As Dashama put it in her recent email to me: a third will like you, a third will hate you, a third won’t care….no matter what you do.
It’s actually ABNORMAL to “get close” to not being rejected. It’s even more abnormal to be “accepted” or to “succeed” in some conventional sense.
So acknowledge that it’s perfectly normal to feel rejected over something. And it’s perfectly normal to fear it for the future. In fact, to do otherwise would be to reject reality.
But also acknowledge the successes. The things that occur that are abnormal. The things you do to improve. The things you learn on the road to choosing yourself.
Don’t fall back into a story (“I always get rejected”) that is more fairy tale than reality.
I) Stay in touch.
It’s hard for me to not to burn bridges. I tend to do it too much. But I’ve found great success when I’ve not fallen into the burning bridge pattern I often succumb to.
Example: I once tried to sell an early company I started to Omnicom, the big ad agency. I met with the woman who made these decisions for Omnicom. She felt we weren’t ready yet.
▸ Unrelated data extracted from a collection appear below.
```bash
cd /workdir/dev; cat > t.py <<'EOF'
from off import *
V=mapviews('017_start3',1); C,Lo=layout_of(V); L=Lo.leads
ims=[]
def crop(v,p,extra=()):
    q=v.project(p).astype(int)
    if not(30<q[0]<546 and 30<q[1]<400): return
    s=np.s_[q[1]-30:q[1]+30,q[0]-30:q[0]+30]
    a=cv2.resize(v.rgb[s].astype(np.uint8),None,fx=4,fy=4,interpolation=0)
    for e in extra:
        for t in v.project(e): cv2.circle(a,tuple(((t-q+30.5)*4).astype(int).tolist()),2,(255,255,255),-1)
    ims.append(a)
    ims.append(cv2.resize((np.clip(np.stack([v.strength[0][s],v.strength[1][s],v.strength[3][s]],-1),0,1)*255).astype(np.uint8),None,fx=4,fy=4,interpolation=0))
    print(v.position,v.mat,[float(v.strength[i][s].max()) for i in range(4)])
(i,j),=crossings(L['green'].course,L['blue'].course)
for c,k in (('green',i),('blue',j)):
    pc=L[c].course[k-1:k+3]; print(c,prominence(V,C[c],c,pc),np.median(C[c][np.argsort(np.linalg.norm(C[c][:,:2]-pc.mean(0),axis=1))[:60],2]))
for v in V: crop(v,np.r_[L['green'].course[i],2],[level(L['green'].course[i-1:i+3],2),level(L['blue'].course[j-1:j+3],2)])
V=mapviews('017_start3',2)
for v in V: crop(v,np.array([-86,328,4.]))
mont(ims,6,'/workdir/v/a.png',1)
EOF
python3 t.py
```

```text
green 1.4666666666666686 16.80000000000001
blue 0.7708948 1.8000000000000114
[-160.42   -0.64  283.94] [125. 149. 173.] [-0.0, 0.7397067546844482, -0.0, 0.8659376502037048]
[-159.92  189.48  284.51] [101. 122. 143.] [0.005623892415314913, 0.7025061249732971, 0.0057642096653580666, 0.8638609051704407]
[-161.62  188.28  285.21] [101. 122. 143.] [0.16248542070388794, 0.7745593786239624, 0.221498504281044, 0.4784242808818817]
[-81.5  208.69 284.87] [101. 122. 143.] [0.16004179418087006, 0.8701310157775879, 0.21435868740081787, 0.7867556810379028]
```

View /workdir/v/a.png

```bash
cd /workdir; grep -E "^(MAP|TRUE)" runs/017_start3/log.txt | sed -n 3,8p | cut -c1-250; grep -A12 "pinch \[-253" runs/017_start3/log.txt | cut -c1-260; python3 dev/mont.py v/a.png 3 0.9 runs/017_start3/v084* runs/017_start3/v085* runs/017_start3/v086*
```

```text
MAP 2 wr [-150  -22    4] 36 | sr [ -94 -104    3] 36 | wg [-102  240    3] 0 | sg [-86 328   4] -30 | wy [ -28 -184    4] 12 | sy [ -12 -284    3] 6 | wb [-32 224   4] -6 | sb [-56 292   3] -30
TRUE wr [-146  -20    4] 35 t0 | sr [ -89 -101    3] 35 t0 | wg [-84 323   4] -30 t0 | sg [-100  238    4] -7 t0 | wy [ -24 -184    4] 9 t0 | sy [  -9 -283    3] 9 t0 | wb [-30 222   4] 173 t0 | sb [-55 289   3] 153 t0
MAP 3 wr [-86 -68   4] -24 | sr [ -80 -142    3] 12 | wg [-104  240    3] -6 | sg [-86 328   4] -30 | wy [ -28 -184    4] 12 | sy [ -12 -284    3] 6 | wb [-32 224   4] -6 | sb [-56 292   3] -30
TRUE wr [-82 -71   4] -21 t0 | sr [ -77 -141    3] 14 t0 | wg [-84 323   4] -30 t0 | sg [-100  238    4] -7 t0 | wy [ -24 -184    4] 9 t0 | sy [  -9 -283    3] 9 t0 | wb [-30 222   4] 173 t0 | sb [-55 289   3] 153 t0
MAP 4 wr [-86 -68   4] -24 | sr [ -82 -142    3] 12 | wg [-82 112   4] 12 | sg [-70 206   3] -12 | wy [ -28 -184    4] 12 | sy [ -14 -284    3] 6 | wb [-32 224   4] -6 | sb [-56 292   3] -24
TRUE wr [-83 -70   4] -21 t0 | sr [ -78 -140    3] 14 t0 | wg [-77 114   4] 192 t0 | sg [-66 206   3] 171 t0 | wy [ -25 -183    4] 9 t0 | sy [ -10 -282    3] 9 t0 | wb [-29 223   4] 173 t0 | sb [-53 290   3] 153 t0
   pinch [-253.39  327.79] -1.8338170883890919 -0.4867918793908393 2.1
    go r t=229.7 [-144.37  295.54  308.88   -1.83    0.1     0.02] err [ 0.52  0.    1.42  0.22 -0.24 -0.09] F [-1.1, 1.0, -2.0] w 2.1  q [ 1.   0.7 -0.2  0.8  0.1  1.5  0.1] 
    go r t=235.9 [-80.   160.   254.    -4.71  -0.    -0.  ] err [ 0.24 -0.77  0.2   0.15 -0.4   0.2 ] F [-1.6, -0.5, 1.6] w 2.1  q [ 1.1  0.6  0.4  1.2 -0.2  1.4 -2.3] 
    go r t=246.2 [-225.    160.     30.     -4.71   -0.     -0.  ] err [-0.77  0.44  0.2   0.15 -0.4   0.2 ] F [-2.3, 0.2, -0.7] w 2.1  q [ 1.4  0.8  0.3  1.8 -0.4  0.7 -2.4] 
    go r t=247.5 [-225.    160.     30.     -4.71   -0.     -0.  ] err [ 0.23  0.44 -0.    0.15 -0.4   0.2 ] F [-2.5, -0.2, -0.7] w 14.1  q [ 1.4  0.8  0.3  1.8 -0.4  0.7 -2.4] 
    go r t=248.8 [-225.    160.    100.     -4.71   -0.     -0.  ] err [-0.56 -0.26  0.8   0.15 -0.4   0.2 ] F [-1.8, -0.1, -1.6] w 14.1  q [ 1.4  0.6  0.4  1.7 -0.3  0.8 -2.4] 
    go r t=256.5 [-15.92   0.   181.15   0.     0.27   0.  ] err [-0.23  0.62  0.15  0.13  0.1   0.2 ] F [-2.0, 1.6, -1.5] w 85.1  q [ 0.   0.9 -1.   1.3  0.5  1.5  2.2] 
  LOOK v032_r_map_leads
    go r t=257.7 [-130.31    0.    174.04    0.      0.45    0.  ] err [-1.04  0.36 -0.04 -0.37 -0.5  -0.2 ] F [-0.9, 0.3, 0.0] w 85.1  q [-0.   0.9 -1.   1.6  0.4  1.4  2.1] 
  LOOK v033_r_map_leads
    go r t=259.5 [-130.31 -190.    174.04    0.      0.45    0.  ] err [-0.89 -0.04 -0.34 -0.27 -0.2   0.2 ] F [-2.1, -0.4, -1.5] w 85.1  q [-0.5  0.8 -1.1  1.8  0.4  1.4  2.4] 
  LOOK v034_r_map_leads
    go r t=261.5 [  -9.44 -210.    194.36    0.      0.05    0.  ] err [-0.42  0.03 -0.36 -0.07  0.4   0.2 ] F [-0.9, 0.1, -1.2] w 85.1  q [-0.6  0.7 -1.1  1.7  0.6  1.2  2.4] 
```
Every month I sent her an update: new clients, new sales numbers, number of employees. I also offered to help any of the agencies that Omnicom had.
One time I called her on behalf of one of my clients to see if she could recommend any agencies within the Omnicom family to help one of my clients. In other words, I offered her real value.
After about a year of me doing this every month she rallied about three of the agencies within Omnicom to come over and check out my company.
All three made offers. Did I accept any? No, but I was able to leverage those offers into a better offer from someone who came completely out of the blue.
I hate the phrase “life is too short.” Sometimes it feels very long to me. But it’s certainly too short to spend any time on hard feelings.
Everyone is just trying to get by. Both the rejected and the rejecters. Nobody is free from this. So let’s all keep in touch to make it a tiny bit easier to make it to the finish line.
J) ???:
What am I missing in this? I’m certainly missing a lot only because we’ve all been rejected in different ways.
What’s your favorite technique to get through it and move on?